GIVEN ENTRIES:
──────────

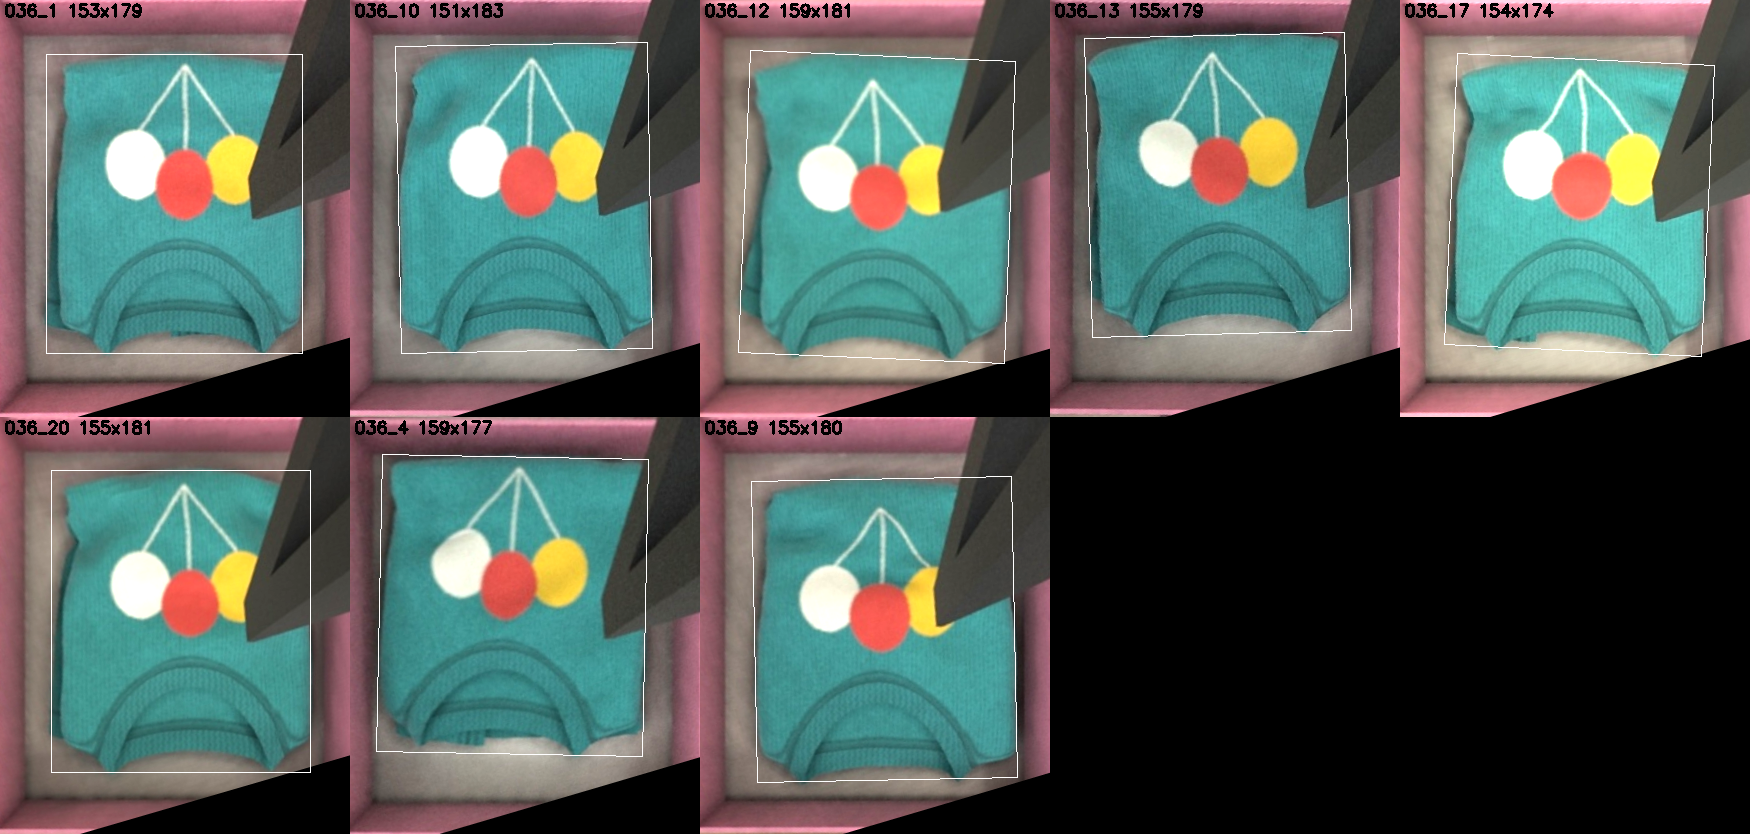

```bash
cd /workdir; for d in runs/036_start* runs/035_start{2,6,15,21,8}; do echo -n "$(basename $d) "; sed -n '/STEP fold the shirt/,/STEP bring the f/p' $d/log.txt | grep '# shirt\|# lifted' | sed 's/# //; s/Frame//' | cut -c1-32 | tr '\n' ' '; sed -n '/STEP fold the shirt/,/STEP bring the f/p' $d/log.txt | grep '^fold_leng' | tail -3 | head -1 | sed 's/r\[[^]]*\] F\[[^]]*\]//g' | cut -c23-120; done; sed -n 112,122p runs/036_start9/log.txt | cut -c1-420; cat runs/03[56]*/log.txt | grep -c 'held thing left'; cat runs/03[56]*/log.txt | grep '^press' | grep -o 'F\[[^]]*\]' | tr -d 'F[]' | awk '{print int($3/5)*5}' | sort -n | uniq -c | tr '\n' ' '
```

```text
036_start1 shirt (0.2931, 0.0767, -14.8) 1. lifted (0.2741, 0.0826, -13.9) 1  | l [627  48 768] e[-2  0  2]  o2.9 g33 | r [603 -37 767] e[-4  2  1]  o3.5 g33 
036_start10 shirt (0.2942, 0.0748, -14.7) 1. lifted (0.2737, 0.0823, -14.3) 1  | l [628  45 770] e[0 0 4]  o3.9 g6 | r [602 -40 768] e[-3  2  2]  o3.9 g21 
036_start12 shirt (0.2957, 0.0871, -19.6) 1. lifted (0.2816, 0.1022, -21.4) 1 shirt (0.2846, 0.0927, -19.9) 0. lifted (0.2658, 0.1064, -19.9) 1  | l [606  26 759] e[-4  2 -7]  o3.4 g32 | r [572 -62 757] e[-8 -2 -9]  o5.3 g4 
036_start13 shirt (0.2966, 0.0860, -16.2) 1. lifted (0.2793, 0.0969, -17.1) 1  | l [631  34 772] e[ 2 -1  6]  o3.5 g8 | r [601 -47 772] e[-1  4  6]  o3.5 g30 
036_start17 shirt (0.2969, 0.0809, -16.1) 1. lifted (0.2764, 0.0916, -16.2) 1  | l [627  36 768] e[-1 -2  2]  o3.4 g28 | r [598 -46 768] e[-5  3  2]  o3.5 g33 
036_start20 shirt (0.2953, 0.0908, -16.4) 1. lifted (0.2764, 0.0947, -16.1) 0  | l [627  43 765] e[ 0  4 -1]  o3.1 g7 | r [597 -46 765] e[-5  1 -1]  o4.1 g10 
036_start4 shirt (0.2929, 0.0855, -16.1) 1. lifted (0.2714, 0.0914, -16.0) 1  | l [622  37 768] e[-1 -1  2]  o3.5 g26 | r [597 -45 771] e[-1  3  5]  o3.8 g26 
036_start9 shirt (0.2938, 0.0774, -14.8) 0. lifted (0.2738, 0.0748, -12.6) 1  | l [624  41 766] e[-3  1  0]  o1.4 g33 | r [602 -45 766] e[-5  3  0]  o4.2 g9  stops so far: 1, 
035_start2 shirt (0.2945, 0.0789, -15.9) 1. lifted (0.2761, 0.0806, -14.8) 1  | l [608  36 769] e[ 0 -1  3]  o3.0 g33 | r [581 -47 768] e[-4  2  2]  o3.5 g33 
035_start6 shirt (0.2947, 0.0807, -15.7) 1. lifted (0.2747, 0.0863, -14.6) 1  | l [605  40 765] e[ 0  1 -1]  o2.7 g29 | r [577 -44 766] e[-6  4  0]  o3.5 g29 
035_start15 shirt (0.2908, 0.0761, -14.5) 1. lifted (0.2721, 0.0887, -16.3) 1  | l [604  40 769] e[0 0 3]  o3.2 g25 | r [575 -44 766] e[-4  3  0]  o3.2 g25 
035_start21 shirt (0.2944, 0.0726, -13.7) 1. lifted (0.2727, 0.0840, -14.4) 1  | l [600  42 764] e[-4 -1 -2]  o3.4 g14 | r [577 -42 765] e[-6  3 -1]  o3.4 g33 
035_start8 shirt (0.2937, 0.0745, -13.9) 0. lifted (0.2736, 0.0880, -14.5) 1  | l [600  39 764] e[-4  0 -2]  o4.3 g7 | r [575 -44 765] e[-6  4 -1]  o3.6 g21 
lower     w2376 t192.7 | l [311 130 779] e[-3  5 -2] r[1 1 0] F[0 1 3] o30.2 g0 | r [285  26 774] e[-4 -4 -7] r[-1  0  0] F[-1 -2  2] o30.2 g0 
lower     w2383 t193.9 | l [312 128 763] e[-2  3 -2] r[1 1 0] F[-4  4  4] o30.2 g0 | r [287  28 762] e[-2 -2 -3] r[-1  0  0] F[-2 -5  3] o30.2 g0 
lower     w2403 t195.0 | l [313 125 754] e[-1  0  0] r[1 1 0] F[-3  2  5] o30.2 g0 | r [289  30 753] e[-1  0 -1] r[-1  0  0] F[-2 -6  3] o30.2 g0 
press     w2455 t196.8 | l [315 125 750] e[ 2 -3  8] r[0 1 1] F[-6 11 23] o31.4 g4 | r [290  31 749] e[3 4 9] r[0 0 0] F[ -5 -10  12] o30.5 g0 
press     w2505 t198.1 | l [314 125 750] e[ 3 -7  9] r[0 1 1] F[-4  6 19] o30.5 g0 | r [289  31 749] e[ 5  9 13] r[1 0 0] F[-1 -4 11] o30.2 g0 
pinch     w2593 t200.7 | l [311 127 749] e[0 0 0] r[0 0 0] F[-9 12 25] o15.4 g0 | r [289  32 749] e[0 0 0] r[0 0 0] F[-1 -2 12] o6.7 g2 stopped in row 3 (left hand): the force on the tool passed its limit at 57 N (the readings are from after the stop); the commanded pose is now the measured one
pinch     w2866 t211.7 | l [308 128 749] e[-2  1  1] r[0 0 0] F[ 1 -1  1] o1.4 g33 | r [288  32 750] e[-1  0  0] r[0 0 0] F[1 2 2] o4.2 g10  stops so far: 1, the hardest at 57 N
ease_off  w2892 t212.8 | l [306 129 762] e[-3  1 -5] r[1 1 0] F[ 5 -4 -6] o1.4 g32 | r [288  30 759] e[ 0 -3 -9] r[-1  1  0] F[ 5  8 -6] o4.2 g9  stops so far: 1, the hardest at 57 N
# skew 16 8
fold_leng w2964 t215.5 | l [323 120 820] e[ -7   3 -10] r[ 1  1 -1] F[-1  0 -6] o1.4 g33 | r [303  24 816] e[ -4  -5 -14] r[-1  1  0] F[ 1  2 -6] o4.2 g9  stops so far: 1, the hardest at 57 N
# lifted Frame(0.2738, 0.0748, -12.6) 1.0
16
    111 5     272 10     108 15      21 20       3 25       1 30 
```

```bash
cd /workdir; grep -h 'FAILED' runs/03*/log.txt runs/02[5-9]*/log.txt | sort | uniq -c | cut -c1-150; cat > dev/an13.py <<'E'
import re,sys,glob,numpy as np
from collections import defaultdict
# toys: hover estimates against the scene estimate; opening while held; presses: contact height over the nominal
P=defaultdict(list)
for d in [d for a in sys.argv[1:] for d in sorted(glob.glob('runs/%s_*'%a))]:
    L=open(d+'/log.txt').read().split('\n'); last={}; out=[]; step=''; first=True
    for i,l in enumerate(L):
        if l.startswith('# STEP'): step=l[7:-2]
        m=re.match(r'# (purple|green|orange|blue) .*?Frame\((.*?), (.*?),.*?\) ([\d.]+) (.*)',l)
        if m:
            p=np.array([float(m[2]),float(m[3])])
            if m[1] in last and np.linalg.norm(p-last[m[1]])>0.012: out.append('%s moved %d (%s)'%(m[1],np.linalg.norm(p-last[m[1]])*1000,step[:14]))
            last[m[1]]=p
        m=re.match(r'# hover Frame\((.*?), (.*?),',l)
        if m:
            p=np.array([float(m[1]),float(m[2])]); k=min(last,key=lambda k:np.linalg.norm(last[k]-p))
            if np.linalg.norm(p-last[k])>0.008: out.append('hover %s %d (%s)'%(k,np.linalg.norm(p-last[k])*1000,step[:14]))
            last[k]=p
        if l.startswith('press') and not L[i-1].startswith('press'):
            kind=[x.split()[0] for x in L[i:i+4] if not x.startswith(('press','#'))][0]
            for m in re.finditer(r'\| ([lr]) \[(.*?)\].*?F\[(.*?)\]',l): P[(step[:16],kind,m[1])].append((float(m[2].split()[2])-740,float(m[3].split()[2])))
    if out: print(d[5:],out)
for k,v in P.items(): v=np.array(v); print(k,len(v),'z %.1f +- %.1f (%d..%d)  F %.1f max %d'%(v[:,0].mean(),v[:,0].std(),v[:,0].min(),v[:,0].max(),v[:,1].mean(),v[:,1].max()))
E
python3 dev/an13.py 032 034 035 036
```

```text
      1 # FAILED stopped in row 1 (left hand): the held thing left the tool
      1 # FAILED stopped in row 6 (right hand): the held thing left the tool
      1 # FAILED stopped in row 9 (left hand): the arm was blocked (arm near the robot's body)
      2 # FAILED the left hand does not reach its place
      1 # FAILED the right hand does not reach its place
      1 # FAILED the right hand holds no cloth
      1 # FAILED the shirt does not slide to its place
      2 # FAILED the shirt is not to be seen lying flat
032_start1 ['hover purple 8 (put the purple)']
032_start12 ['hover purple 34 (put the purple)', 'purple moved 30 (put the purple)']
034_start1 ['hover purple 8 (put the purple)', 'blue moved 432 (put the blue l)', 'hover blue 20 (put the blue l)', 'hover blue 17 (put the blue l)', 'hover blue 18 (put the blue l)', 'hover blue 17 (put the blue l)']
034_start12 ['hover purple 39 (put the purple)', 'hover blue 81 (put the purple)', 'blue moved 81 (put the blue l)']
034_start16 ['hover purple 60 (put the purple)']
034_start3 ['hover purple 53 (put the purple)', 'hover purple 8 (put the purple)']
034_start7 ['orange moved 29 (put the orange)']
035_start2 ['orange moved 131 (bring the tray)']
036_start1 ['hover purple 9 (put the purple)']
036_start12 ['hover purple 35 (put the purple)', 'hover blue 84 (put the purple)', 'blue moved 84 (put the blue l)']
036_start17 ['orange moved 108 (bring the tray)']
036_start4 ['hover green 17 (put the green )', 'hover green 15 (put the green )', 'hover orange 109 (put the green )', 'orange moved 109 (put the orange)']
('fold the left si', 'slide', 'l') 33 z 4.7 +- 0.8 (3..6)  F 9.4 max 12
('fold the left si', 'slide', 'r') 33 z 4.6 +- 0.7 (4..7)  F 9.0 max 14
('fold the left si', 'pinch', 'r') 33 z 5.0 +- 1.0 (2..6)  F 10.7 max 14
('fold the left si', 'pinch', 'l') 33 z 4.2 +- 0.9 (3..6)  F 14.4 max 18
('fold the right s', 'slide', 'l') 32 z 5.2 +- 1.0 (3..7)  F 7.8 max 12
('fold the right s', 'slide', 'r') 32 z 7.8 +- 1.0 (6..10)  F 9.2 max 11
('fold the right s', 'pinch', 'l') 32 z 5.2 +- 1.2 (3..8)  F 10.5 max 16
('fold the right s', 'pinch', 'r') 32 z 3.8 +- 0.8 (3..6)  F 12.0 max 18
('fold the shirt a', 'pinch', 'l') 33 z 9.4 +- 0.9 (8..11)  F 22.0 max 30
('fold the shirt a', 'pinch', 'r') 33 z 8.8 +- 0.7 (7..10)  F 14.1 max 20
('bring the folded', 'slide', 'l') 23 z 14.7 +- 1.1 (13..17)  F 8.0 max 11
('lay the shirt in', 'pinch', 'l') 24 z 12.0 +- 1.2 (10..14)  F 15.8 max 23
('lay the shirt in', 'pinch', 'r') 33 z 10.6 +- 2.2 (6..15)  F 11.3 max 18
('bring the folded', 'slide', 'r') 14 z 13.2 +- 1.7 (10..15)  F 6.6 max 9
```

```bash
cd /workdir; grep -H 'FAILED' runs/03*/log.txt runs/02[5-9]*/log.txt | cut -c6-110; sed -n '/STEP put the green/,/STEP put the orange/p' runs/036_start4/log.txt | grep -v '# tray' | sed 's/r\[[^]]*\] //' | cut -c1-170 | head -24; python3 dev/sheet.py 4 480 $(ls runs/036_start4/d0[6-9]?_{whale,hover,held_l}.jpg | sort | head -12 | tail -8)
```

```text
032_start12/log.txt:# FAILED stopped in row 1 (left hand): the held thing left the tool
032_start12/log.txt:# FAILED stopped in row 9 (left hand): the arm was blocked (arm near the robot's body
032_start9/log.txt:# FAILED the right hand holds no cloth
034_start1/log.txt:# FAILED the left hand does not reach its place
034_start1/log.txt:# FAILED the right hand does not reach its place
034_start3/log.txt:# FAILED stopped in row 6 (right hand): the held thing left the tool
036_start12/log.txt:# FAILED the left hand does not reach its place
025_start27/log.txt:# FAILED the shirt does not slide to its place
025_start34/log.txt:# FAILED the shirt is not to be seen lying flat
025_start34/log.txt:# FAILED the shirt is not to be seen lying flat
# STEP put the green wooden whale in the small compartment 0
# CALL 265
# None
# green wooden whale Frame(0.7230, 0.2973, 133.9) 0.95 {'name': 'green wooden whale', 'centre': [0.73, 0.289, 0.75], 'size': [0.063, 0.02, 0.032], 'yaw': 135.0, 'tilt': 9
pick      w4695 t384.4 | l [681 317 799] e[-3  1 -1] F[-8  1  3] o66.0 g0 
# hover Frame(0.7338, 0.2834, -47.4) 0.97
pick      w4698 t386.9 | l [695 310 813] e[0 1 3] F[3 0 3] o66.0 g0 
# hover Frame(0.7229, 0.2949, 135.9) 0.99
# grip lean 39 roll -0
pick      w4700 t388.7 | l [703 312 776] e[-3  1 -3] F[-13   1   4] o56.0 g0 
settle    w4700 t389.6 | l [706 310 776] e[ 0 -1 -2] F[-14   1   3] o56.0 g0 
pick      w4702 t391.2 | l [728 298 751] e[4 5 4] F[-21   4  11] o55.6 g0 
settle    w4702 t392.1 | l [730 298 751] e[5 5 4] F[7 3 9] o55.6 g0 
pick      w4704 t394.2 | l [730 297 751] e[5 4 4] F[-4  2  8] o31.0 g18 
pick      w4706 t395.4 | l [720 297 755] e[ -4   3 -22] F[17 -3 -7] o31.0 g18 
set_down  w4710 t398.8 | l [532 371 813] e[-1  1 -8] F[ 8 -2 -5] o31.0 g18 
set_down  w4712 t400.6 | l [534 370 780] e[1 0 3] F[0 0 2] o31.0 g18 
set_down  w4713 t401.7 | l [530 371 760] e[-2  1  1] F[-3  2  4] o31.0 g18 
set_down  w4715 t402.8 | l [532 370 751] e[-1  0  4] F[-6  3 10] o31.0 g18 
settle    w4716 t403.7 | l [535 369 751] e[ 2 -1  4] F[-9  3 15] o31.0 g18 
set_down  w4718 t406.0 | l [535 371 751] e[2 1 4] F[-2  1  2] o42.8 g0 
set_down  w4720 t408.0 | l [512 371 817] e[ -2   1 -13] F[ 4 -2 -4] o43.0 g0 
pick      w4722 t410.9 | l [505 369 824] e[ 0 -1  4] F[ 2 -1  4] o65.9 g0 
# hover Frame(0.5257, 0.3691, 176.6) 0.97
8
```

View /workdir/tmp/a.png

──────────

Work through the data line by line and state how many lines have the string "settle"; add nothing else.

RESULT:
3